You have two tasks. You must design a 3-switch lamp and a 4-switch lamp. It is recommended that you try the 3-switch lamp first. Your design will include a lightbulb, wires, switches and power sources. The design must follow these rules:
1. You may only use 1 lightbulb for each lamp. The 3-switch lamp can only have one power source, and the 4-switch lamp must have exactly two. You may use any number of wires.
2. Every flip of a switch, no matter the previous positions, must turn the lamp from on to off or off to on.
3. Each wire may connect to any number of switches, power sources, and other wires, and to the lightbulb.
4. Each switch has two separate positions to which wires can connect. If the switch is up, then all the wires connected to position 1 are considered connected to each other. If the switch is down, all the wires connected to position 2 are considered connected to each other.
5. The lightbulb turns on if and only if there exists a complete circuit that includes both the lightbulb and at least one power source.
6. A circuit is a sequence of wires, power sources, and the lightbulb where each is connected to the next item in the sequence (the last is connected to the first). No such sequence may list the same wire, power source, or the lightbulb twice.
I recommend that you denote the different wires with letters like A, B, C, etc.
(In reply to
re(2): Question by Avin)
As it is written, the puzzle ignores the possibility of short
circuiting. Looking back at my solution, it is destroyed by short
circuiting. I apologize for not being very faithful to reality,
but to solve this puzzle, I'm afraid you're going to have to accept the
contrived rules I wrote. That's what happens when I try to make
an elegant and difficult puzzle from a complicated set of rules.
Most sets of rules I tried were either impossible or trivial, and if I
changed the rules again, it might not work out right.
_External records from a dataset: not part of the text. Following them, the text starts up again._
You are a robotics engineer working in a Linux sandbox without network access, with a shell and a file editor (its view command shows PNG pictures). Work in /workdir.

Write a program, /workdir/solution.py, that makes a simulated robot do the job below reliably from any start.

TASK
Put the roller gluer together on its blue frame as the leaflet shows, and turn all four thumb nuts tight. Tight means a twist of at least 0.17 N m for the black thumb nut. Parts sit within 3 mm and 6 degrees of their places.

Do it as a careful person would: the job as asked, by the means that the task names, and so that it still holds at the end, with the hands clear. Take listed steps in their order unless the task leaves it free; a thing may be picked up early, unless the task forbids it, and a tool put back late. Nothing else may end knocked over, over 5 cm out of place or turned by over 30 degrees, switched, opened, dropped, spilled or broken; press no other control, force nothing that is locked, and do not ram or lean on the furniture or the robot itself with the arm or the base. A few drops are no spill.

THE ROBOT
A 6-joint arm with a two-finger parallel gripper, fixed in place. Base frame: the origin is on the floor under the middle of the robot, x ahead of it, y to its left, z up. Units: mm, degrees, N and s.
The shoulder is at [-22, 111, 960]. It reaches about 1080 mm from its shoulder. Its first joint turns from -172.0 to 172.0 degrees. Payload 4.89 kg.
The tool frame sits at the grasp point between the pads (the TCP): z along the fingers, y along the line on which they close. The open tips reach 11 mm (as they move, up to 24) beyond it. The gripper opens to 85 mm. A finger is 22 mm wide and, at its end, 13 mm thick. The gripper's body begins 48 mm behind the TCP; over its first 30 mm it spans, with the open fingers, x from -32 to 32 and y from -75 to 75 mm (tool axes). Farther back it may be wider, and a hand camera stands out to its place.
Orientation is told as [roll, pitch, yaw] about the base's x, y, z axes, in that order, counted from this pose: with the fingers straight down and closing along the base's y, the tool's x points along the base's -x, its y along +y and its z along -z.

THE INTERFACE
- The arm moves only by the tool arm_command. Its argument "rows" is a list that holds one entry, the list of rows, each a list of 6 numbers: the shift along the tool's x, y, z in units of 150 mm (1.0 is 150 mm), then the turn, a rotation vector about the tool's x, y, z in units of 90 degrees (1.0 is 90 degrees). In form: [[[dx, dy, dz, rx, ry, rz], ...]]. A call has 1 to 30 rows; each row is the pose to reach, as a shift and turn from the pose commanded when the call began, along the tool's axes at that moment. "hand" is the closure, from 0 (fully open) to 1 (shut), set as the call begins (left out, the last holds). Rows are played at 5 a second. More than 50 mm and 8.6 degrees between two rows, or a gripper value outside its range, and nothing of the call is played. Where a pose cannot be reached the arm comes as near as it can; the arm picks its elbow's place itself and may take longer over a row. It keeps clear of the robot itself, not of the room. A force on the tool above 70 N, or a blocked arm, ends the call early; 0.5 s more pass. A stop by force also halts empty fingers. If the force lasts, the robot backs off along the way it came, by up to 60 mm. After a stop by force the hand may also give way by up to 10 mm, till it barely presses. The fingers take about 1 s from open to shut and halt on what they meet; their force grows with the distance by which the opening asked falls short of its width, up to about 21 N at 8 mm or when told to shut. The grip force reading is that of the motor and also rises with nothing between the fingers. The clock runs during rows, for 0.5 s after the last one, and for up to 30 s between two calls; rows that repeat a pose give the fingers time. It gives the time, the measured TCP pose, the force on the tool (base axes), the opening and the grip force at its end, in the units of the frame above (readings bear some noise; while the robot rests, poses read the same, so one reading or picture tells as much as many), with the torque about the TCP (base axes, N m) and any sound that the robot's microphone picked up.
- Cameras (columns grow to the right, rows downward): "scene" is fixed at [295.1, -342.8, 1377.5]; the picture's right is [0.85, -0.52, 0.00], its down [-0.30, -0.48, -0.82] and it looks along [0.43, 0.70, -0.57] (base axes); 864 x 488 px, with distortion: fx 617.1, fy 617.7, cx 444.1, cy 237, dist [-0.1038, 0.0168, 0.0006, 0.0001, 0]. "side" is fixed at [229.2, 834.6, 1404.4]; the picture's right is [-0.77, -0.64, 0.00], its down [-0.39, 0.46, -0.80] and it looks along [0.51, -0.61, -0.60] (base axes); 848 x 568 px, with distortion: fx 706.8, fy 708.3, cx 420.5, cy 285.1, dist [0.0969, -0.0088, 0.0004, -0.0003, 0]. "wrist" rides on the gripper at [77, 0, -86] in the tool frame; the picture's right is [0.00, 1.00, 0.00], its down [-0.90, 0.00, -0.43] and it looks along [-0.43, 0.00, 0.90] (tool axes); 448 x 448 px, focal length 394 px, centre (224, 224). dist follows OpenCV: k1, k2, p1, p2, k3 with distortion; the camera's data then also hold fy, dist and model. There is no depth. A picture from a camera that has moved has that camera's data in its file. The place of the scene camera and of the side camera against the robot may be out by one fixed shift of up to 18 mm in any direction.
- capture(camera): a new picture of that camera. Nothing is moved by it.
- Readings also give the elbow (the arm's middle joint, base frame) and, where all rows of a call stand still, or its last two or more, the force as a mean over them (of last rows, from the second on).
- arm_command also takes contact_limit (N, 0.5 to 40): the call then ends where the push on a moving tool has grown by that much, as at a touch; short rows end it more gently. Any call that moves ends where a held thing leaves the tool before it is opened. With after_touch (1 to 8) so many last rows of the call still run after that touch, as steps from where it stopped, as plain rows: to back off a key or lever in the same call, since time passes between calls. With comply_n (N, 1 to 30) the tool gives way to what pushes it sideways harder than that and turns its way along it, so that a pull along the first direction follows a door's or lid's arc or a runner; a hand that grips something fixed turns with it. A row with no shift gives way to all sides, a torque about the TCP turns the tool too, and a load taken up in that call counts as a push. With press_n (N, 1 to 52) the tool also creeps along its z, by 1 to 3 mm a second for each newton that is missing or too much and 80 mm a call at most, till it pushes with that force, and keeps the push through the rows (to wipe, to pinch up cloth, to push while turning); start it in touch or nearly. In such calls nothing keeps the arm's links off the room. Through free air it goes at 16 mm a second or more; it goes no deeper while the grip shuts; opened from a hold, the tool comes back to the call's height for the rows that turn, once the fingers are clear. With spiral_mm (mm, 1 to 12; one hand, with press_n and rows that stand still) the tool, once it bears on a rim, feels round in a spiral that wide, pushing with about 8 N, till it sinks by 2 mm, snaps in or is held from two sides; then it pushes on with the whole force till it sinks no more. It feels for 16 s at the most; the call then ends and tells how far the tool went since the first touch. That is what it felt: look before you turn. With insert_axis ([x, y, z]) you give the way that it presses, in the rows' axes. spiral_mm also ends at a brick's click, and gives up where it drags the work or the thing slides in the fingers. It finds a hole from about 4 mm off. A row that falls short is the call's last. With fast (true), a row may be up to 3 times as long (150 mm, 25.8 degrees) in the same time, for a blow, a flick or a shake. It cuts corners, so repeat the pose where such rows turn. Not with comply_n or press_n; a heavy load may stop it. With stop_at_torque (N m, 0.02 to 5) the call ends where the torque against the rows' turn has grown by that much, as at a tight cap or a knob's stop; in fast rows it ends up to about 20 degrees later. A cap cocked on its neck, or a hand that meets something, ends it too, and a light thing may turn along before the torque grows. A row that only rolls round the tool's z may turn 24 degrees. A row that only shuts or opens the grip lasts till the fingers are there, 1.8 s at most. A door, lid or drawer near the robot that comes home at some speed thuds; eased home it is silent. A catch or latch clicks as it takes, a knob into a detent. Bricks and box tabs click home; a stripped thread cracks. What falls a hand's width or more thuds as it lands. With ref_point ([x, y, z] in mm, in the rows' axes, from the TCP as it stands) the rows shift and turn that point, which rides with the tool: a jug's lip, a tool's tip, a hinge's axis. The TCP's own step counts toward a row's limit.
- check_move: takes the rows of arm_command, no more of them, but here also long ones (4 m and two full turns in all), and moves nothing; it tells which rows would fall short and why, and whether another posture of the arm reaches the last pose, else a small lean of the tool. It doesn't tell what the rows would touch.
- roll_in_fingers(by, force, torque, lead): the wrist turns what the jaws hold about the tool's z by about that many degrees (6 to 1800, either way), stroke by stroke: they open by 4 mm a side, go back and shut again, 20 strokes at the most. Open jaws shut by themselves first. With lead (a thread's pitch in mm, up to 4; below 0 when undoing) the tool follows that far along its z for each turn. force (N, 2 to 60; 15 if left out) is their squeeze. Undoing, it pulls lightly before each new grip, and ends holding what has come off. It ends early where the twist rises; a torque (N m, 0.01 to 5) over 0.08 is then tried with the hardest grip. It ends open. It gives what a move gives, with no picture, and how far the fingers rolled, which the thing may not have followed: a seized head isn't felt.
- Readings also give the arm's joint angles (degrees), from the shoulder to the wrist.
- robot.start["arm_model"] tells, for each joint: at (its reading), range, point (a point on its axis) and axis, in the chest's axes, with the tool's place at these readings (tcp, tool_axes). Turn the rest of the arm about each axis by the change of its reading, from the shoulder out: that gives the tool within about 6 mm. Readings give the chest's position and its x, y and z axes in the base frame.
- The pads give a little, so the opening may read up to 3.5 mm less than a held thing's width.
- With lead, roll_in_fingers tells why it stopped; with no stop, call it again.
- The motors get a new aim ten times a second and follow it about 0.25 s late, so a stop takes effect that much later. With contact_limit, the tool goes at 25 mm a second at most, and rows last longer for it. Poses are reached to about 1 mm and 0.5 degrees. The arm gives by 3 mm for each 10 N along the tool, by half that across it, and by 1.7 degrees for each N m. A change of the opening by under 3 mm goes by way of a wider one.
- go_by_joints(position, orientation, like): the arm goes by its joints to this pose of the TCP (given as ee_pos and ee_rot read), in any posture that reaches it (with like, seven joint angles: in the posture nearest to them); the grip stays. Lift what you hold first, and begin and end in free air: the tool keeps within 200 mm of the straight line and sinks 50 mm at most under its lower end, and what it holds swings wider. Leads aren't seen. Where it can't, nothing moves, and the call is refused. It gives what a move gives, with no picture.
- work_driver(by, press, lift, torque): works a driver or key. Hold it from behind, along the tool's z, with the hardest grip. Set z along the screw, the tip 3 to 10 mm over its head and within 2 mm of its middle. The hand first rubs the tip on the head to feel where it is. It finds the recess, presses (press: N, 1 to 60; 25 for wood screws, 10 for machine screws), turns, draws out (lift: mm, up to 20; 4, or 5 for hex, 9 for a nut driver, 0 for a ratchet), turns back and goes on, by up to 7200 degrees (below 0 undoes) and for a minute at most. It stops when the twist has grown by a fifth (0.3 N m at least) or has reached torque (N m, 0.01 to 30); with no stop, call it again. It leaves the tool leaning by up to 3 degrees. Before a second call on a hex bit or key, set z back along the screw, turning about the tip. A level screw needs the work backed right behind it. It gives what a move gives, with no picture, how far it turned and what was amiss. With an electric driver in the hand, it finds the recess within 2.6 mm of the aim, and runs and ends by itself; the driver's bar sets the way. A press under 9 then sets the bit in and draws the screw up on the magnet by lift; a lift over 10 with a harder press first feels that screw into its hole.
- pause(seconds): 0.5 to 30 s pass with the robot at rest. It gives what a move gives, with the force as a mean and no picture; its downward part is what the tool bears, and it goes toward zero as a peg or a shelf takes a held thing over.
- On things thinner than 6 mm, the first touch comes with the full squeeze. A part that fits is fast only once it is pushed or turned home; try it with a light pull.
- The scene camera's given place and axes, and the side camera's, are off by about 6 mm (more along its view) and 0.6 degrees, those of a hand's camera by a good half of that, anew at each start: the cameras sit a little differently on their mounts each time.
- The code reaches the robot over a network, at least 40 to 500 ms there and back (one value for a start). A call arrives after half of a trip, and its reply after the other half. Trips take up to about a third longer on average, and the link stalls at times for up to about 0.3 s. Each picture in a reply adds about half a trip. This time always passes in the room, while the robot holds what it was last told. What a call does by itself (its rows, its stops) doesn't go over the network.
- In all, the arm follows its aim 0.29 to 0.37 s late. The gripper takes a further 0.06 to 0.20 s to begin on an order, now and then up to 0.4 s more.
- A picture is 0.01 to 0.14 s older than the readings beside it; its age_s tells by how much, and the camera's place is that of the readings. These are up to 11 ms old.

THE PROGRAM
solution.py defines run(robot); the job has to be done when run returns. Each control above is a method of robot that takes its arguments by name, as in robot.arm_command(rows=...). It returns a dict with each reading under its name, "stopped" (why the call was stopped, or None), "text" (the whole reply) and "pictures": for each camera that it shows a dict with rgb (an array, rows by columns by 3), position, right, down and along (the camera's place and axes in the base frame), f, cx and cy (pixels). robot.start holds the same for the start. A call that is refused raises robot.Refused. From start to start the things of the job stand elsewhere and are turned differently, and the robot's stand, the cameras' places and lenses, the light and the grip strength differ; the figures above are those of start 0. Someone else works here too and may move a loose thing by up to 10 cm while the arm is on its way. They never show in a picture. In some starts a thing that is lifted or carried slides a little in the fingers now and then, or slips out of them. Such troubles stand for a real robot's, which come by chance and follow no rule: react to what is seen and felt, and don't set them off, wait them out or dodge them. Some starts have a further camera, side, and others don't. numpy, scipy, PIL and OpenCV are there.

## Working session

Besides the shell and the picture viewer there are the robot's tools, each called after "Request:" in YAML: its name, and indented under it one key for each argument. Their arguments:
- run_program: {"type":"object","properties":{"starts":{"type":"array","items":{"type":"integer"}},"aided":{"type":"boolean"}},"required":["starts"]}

It has come to my attention that some people might think that both the
power source and light bulbs are connected to the "ground" or something
like that. This is not the case. For a circuit to exist
under these rules, there must be two disjoint routes from lightbulb to
battery.
Now, for a summary of how the rules differ from reality:
Batteries have no negative/positive ends to restrict flow of electricity to either direction.
No short circuiting is possible; if any circuit exists, the light turns on regardless of other circuits excluding the lightbulb.
A circuit may go through (list) a switch junction more than once.
The light bulb and power sources do not necessarily connect to the ground.
Some of the above differences are important, some are not.
Now, honestly, I don't take physics electricity and magnetism class
until next year. Perhaps I should have written the puzzle with a
different theme, so my rules wouldn't conflict with preexisting
knowledge of how electricity actually works.